However, to design the IMC controller, the process had to be modeled according to a predefined structure [18]. Equation (17), on the other hand, is a simplified representation of the system, modeled as a first-order process with an integrative element. This form was chosen to facilitate the design of the Internal Model Control (IMC) controller. The parameters K (gain) and τ (time constant) were obtained by fitting the response of the detailed model (Equation (16)) to a first-order process with integration. This approximation captured the dominant behavior of the system while reducing its complexity, allowing for the straightforward application of control design techniques.

2.2. Implementation of the Process Model

To implement the process model, it was essential to have the well and reservoir parameters, which were then integrated into the model. Studies conducted by [20,21,22,23,24,25,26,27] collected data from well and reservoir sections at various depths. Table 1 presents the specifications that remain across all laboratory operating points. Values for diameter and area are added to the table for the drill string and annular regions (d_d, d_a, A_d, and A_a), while Table 2 details parameters that vary with depth, thereby altering the process model. These values were calculated following a linear trend based on the parameters reported by the aforementioned authors.

The data from Table 1 and Table 2 were integrated into Equations (12)–(15). The state equation could be represented using the Laplace transform in Equation (16). Subsequently, the process model had to be adapted to a predefined structure compatible with IMC-type control, which will be explained in the next chapter. The structure was configured in Simulink using the data from Table 1 and Table 2, and simulations were conducted using the Dormand–Prince algorithm with a sampling rate of 0.01 s. Once the process was set up, the function u(t) was excited with a step function. The response to this excitation was fitted to Equation (17) using the Curve Fitting tool in Matlab R2020a, achieving a coefficient of determination of 0.99.

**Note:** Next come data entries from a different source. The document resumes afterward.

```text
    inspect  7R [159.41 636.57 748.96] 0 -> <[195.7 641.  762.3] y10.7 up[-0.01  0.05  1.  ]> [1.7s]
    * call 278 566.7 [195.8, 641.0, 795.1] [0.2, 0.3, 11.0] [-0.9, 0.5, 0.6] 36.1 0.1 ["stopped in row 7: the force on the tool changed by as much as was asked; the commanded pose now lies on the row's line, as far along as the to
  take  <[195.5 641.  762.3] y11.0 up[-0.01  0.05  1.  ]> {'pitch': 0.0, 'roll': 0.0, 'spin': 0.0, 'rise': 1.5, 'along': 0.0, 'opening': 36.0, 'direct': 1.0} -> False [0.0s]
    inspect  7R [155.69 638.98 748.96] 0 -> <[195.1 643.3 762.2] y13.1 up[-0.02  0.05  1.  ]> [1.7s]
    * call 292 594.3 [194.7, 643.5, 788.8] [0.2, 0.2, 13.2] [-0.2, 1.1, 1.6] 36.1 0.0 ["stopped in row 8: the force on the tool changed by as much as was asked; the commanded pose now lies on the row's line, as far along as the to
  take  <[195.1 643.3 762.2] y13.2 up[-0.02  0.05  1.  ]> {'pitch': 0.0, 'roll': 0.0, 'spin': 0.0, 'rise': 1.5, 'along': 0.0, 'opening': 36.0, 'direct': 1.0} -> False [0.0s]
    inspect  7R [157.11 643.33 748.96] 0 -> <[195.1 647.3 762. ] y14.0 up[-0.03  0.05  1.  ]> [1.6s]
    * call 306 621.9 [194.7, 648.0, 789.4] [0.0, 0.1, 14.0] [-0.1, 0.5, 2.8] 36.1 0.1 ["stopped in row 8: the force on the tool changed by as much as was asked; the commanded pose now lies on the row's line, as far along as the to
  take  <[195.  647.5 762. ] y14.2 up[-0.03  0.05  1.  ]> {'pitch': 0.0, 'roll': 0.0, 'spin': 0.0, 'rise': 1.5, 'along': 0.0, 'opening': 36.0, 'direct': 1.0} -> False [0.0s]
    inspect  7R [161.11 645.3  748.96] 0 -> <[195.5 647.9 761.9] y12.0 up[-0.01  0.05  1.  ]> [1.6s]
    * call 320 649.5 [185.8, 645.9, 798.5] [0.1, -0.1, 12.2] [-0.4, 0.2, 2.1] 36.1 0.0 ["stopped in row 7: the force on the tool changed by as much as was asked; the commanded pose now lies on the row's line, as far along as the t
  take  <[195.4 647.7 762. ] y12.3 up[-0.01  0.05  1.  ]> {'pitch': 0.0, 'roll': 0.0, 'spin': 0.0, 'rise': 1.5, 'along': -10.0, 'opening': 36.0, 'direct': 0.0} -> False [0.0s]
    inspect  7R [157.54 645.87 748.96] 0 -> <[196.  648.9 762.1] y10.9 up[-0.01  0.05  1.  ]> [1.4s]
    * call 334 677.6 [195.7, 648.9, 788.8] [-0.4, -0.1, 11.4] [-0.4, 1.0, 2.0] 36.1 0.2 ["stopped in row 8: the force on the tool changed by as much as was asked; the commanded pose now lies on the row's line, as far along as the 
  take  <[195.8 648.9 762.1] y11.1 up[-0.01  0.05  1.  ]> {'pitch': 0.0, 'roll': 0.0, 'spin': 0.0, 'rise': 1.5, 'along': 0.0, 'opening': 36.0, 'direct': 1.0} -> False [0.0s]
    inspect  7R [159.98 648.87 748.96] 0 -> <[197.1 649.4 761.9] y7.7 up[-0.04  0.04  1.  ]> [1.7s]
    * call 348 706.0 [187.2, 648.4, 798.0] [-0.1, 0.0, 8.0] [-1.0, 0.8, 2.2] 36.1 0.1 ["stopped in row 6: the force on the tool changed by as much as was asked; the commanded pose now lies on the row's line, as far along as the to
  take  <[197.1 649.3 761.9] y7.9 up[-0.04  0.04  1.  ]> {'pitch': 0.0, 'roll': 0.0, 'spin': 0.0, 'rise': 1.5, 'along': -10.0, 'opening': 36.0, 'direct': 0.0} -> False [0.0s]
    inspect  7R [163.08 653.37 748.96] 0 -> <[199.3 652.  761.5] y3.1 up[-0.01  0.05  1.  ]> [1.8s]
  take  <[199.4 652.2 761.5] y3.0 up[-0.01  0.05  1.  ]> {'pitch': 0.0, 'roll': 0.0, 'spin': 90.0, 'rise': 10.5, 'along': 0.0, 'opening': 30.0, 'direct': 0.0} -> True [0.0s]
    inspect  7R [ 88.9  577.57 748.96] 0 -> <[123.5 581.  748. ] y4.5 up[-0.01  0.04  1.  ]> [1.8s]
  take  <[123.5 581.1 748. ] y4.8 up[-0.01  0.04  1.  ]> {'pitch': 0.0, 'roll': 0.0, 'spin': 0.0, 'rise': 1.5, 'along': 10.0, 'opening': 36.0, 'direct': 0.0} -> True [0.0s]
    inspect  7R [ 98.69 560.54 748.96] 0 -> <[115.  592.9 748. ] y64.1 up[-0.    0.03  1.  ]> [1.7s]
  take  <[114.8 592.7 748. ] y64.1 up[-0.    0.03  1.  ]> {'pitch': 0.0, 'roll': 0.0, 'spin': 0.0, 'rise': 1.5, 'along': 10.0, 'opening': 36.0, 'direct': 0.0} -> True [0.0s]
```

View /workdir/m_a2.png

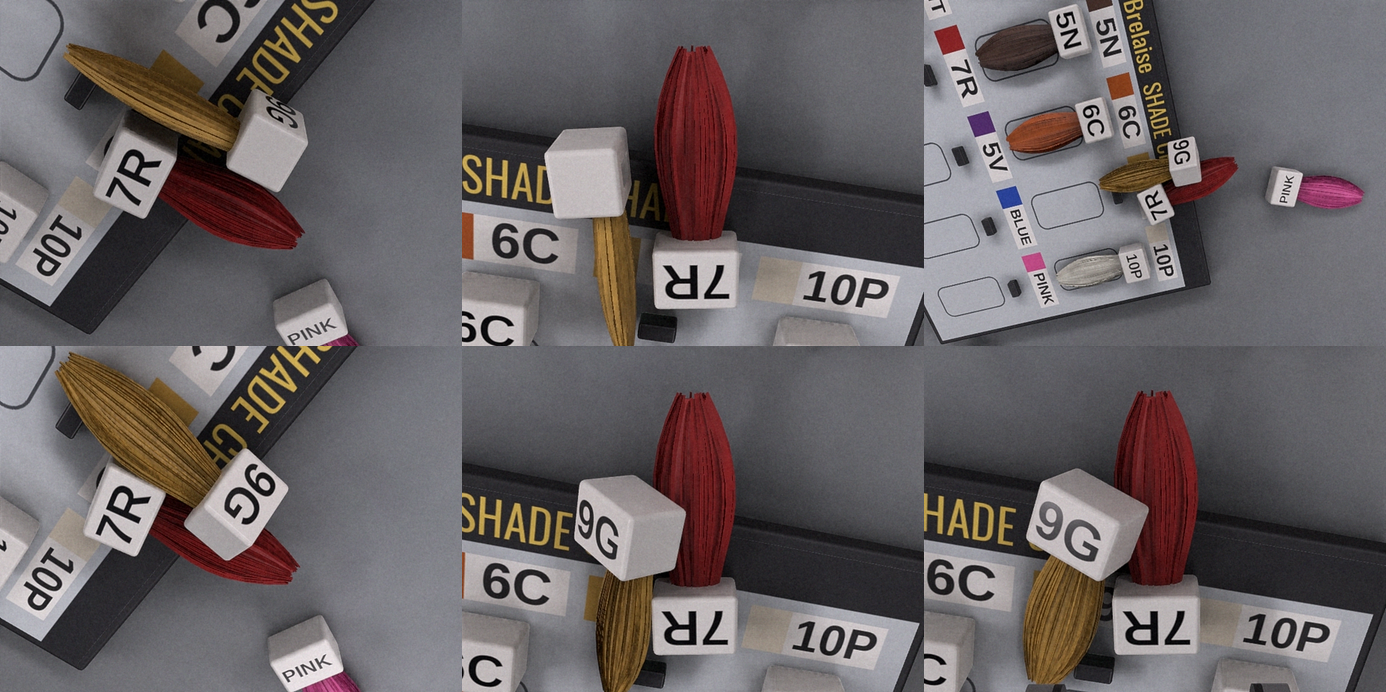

Figure 2 shows the unstable response (due to the integrator term) across different operational points. It can be observed that, as the drilling depth increases, the slope of the trend decreases. This indicates that at shallower depths, the process is more sensitive to the control u(t); in other words, pressure variation occurs more rapidly at shallower depths with a given action of the control valve. The results exhibit a trend similar to that observed experimentally in [21].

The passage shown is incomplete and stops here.